Однажды в Испании, в окрестностях Таррагоны, когда я в одиночестве, без сопровождения, посетил полузаброшенный рудник, один из рабов, почти вся жизнь которого прошла в этих подземных галереях, бросился на меня с ножом. Вопреки всякой логике он попытался выместить на императоре страдания своего сорокатрехлетнего рабства. Я легко его обезоружил и передал своему врачу; его ярость тут же улеглась, и он превратился в того, кем на самом деле и был, — в существо ничуть не глупее других и гораздо надежнее многих. Этот преступник, которого, если бы я применил тогда суровую статью закона, казнили бы на месте, сделался впоследствии полезным для меня слугой. Большинство людей похожи на этого раба: они угнетены сверх всякой меры, и потому долгие годы отупения сменяются у них внезапным бунтом, столь же неистовым, сколь бесполезным. Мне хотелось увидеть, приводит ли к таким вспышкам предоставленная в разумных пределах свобода, и было удивительно, что подобный опыт не прельстил и других государей.
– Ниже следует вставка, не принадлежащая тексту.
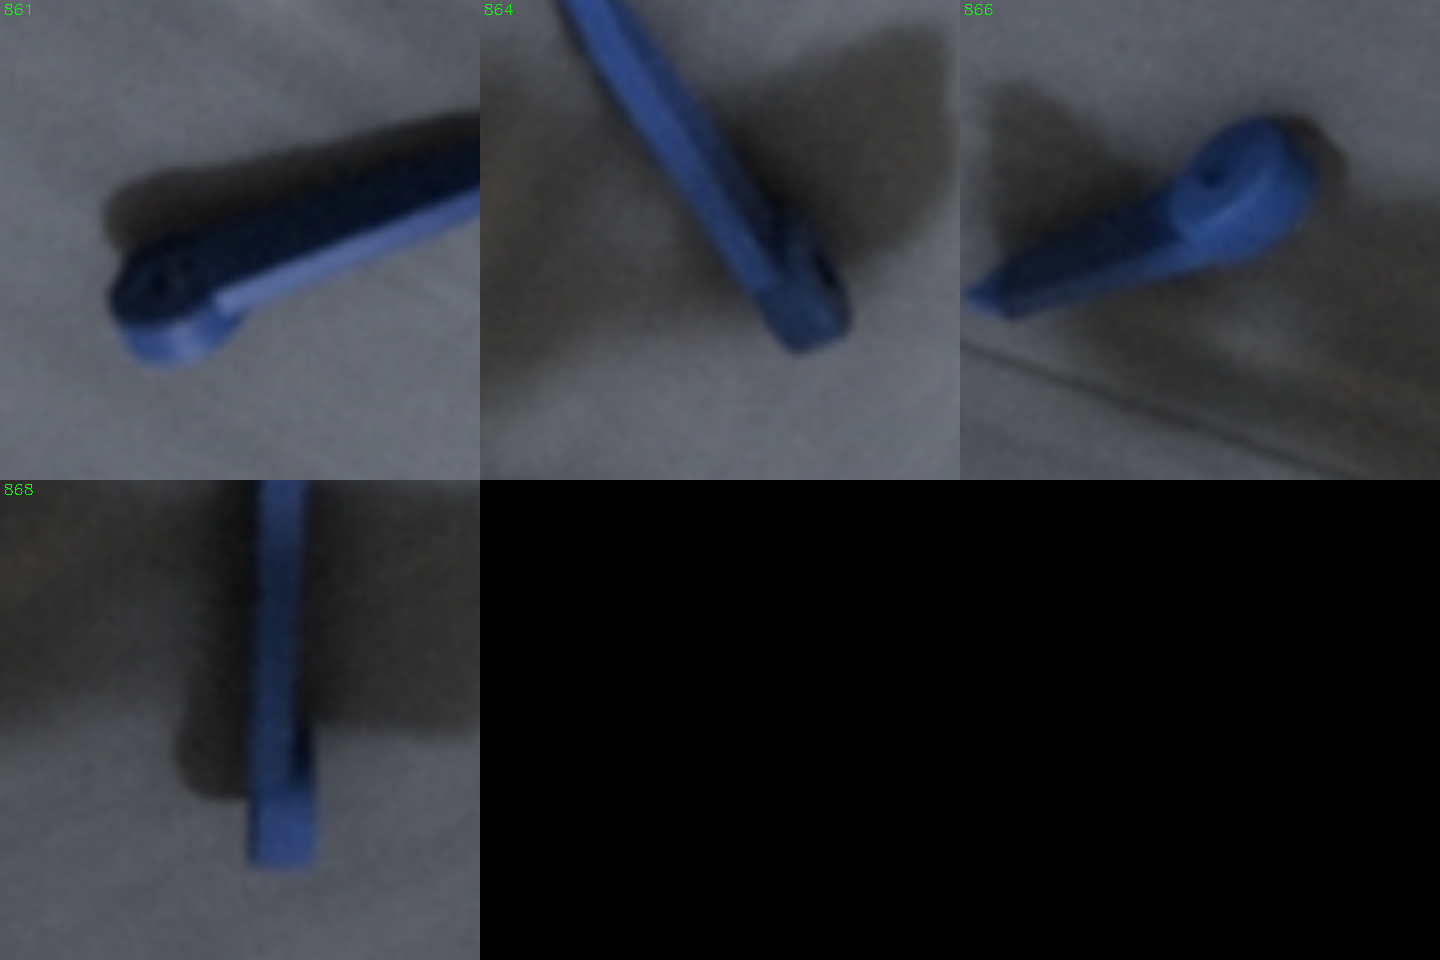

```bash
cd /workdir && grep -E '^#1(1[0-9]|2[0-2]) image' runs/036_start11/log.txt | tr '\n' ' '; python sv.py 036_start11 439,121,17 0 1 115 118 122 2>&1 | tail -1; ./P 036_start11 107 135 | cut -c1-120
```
Этот осужденный на работу в рудниках варвар стад для меня символом всех наших рабов. Не было ничего невозможного в том, чтобы поступить с ними так же, как я обошелся с этим человеком, сделать их безопасными с помощью доброты — при том условии, что им заранее будет известно, сколь тверда разоружившая их рука. Народы гибли потому, что им не хватало великодушия; Спарта прожила бы гораздо дольше, если бы это было выгодно илотам; Атлант не пожелал в один прекрасный день больше держать на себе тяжесть небесного свода, и его бунт сотряс землю. Мне хотелось по мере возможности оттянуть — а то и вовсе избежать — наступление того момента, когда варвары извне, а рабы изнутри обрушатся на мир, в отношении которого их принуждают блюсти почтительность и смирение, но все блага которого — не для них. Я стремился к тому, чтобы самому обездоленному из людей — рабу, выгребающему в городах нечистоты, голодному варвару, рыскающему возле наших границ, — было на пользу укрепление и благоденствие Рима.